CSSJ Seminar Room
94 Waterman St
“Forgetting History and Recovering Collective Memories of Enslavement
in the North”
Marc Howard Ross,
Bryn Mawr College
Slavery existed in all the colonies and later states in the North beginning in 1626 and only ending in 1865. Yet our popular histories and collective memories virtually ignored its existence and saw slavery as a Southern problem. Why and how did this happen? How, in recent decades, has there been a growing popular awareness of enslavement in the North? To address these large questions, Ross will outline the centrality of popular narratives, ritual expressions and enactments, and a presence on the public and commemorative landscape to the existence and transmission of collective memories.

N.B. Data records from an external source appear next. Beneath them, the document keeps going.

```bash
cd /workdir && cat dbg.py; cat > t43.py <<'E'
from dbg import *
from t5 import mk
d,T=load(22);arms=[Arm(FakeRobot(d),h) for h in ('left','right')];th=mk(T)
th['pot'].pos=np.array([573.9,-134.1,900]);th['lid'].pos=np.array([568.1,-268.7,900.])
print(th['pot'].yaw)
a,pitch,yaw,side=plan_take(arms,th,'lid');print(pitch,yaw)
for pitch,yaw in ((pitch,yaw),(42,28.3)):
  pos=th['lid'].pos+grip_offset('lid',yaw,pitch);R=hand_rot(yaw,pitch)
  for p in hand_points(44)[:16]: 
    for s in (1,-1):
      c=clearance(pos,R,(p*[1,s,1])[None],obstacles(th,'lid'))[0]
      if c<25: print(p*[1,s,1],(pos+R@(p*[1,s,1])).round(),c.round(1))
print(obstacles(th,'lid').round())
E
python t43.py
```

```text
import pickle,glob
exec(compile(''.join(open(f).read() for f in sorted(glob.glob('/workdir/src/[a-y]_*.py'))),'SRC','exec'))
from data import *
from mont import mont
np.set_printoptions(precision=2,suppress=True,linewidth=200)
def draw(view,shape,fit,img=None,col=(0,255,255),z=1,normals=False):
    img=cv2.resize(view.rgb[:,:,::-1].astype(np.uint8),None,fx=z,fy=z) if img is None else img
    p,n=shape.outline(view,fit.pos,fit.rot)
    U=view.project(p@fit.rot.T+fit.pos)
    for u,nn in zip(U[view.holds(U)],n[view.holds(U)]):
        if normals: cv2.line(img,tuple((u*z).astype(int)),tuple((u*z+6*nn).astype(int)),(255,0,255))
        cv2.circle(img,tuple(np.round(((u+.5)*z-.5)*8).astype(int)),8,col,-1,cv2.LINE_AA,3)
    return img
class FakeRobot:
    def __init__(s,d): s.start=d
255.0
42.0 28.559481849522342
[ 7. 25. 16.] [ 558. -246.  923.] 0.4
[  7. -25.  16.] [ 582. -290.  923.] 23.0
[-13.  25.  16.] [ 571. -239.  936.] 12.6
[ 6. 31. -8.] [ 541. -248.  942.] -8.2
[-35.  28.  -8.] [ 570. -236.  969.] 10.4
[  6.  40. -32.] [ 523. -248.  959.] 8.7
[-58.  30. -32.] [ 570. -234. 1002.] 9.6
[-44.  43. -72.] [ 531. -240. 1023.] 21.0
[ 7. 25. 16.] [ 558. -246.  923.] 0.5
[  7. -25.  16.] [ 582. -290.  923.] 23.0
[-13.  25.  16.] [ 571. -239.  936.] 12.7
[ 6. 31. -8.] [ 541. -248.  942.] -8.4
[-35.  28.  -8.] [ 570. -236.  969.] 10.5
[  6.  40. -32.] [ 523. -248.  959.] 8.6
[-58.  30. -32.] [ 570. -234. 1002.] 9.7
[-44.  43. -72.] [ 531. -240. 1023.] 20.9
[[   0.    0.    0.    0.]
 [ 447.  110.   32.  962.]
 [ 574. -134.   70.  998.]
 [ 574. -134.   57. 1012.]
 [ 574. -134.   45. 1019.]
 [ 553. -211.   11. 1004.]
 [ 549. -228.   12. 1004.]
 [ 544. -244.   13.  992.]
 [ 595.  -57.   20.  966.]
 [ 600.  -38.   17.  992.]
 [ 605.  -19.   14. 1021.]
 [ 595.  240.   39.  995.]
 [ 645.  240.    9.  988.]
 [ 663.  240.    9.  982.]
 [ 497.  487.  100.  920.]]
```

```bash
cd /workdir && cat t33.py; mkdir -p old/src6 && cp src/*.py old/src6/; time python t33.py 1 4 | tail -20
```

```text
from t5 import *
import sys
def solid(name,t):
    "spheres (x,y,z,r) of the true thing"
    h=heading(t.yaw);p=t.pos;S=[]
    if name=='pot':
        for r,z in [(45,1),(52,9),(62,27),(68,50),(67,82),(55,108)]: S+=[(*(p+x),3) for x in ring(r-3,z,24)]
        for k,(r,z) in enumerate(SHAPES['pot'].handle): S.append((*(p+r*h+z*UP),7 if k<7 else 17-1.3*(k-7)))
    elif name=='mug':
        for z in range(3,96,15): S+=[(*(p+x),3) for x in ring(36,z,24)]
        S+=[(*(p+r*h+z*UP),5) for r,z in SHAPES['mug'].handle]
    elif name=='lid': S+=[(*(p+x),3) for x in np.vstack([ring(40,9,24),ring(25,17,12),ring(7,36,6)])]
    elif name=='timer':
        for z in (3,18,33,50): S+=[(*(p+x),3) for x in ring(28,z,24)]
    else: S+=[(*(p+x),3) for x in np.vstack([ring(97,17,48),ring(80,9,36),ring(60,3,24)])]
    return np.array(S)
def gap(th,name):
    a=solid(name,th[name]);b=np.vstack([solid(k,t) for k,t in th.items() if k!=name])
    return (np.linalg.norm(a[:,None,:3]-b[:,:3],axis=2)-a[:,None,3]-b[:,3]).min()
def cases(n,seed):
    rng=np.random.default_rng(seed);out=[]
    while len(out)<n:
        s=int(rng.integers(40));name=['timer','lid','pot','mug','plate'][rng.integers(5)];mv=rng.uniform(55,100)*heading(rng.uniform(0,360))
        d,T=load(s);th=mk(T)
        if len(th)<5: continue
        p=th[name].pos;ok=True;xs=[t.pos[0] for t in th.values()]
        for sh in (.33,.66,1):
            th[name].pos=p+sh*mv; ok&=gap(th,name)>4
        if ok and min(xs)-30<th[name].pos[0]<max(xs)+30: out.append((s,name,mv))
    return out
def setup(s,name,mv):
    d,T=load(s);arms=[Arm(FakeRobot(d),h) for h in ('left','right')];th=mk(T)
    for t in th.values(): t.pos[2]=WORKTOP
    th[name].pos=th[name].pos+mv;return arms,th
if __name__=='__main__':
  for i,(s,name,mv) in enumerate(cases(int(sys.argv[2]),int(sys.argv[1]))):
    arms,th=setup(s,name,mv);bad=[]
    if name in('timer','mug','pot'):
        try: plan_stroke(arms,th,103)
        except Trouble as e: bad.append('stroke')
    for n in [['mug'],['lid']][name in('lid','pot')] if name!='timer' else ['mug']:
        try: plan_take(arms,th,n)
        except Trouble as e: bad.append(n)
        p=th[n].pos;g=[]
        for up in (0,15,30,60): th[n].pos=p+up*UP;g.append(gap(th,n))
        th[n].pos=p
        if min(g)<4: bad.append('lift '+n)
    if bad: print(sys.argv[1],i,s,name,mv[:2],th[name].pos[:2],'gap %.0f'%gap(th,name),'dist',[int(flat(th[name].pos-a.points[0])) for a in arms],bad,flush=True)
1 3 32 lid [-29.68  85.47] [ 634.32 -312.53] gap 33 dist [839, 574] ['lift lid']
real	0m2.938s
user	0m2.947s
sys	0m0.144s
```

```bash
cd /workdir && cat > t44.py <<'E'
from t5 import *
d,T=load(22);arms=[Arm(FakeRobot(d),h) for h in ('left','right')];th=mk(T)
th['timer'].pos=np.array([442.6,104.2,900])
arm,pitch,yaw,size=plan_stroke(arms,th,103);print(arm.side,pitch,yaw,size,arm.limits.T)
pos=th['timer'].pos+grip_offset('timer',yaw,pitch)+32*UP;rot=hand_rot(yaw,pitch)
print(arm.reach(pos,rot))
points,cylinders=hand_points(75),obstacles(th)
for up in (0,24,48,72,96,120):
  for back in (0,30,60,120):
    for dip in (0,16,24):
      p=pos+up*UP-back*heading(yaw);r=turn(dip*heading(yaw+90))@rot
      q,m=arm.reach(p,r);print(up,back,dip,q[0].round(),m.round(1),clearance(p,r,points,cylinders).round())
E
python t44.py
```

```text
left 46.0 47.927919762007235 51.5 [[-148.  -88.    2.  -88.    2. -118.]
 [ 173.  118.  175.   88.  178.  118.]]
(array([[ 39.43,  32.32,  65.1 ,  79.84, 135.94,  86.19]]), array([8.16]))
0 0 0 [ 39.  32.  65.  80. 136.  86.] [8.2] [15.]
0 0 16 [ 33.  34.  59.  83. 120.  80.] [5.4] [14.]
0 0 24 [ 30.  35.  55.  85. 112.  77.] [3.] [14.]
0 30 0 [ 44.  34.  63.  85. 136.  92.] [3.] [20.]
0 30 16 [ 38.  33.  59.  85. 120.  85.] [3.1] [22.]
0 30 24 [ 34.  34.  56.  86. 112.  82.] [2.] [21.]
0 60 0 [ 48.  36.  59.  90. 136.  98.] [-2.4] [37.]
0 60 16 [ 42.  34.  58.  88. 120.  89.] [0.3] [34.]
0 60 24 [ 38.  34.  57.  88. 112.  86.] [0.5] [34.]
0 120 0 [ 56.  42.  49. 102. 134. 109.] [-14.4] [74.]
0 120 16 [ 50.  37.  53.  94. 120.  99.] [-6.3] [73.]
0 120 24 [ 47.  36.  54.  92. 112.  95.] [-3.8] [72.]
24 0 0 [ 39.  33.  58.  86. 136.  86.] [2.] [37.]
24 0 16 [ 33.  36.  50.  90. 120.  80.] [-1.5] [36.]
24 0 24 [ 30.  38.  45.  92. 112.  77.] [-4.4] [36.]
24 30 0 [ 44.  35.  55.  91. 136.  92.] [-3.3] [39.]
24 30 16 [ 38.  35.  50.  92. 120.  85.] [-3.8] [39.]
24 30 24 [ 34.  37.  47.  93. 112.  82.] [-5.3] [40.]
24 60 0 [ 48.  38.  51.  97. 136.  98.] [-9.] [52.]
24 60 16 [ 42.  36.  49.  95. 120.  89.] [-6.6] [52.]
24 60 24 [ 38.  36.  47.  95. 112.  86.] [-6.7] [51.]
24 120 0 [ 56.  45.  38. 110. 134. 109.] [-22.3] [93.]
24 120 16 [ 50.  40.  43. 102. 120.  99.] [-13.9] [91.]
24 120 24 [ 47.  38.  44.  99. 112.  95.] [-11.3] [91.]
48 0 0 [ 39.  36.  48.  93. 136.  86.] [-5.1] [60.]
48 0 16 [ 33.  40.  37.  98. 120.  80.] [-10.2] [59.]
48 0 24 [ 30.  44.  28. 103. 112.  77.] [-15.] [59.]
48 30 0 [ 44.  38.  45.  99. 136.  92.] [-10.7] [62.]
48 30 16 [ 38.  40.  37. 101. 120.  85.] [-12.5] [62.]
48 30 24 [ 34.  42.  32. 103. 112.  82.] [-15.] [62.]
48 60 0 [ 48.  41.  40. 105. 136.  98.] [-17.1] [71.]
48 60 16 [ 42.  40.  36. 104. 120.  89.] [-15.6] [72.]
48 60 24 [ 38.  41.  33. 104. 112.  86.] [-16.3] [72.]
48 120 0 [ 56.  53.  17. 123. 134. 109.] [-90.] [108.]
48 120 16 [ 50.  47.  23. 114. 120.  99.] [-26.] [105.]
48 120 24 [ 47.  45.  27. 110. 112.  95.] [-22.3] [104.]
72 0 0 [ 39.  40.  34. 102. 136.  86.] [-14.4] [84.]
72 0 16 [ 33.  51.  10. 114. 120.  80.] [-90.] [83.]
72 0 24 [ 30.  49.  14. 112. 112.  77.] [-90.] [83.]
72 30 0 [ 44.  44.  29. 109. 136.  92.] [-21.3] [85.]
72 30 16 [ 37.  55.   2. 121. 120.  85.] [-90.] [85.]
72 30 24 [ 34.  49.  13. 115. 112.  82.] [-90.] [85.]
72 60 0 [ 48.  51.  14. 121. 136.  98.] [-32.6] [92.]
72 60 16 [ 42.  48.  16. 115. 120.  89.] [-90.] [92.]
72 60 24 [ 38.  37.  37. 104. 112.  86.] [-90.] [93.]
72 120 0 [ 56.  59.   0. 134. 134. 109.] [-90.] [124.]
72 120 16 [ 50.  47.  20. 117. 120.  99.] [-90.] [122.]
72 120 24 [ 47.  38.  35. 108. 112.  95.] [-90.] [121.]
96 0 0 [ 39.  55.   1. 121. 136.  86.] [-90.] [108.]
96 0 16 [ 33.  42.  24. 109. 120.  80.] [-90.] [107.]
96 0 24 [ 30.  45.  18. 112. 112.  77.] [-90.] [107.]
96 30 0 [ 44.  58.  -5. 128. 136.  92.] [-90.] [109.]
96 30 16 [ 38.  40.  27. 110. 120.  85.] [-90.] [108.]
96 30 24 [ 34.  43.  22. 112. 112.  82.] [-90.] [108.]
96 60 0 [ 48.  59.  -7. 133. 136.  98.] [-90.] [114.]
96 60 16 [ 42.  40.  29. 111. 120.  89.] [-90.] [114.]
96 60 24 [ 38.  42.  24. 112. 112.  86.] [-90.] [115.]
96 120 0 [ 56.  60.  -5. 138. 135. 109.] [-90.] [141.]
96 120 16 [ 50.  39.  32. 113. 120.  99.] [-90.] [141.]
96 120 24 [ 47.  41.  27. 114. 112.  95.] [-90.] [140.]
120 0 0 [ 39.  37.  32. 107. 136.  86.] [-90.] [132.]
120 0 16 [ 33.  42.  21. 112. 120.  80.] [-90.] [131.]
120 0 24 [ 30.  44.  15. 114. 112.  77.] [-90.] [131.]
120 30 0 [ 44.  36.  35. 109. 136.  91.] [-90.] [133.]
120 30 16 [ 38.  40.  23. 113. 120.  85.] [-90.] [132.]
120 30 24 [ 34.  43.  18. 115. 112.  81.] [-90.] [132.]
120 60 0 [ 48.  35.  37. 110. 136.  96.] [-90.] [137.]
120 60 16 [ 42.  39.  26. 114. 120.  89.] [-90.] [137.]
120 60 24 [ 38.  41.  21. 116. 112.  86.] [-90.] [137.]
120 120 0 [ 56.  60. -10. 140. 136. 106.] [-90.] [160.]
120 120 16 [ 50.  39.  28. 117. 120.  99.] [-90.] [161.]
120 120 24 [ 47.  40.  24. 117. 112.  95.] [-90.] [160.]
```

Finally, he suggests six plausible explanations for the attrition of collective memories of enslavement in the region and how overcoming each has contributed to an increasing awareness of the North’s participation in slavery.
Marc Howard Ross is the William Rand Kenan, Jr. Emeritus Professor of Political Science at Bryn Mawr College where he taught Political Science and Peace and Conflict Studies from 1968-2014. He was educated at the University of Pennsylvania and Northwestern University, and is the author of six books including most recently Slavery in the North: Forgetting History and Recovering Memory” (2018, University of Pennsylvania Press), and Cultural Contestation in Ethnic Conflict (Cambridge University Press, 2007). His research experience is wide ranging and includes field research focusing on ethnic and racial conflict in Kenya, France, Spain, Northern Ireland, South Africa and the United States.